July 13, 2024
Close this search box.
Close this search box.
July 13, 2024
Close this search box.

Linking Northern and Central NJ, Bronx, Manhattan, Westchester and CT

A lot of us don’t spend enough time thinking about bear safety, because we have jobs. We take steps to protect ourselves from insects, but what about bears? They’re bigger.

Most of us get our bear safety advice from stories, such as the famous tale of Zahava “Goldie” Locks, who encountered three bears in their home, and it did not end well. On the other hand, you have to bear in mind (oy) that Goldie was technically breaking and entering. She’s not the good guy here.

But the bear safety lesson we learn from this story is that if you walk into someone’s house and they have legitimately hot porridge on the table, they’re probably coming back. At least don’t go to sleep.

Not that the bears were totally without fault. If you walk into your bedroom and see a home invader passed out on your child’s bed, the first words out of your mouth should not be “Someone messed up my pillow arrangement.”

Of course the story of Goldie Locks isn’t real.
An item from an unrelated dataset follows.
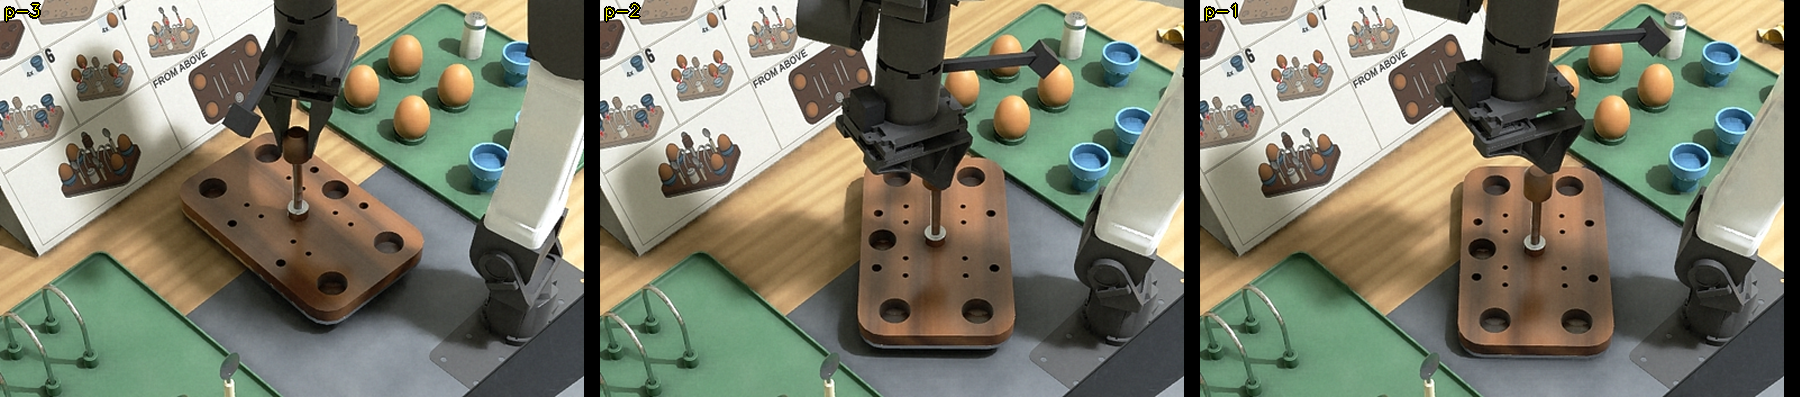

You can tell, because it raises all kinds of questions, like: When a real bear makes porridge, you think he just leaves it on the table and walks out of the house? Also, I always heard the bears left the house so the porridge would cool, but apparently, only one of them liked it cool. Another one liked it piping hot. Why did he go for this walk?

Wait—how are the porridges different temperatures if she made them at the same time?

So maybe we got the story wrong. Maybe they weren’t trying to cool it. Maybe it was Shabbos Erev Yom Tov, and the bears were doing that thing where you bentch after the liver and then take a walk and come back and wash for cholent. What do you suppose porridge is?

Point is, you might think that you’re safe from bears, because in general, you don’t venture into strange cottages in the woods and comment on the food. But in real life, the bears come to you.

Take the recent news story titled, “Bears Suspected in New Hampshire Car Break-Ins.” I’m not sure how the bears are breaking into cars. How are they getting their hands on coat hangers?

Bear safety tip: Never put coat hangers in the garbage.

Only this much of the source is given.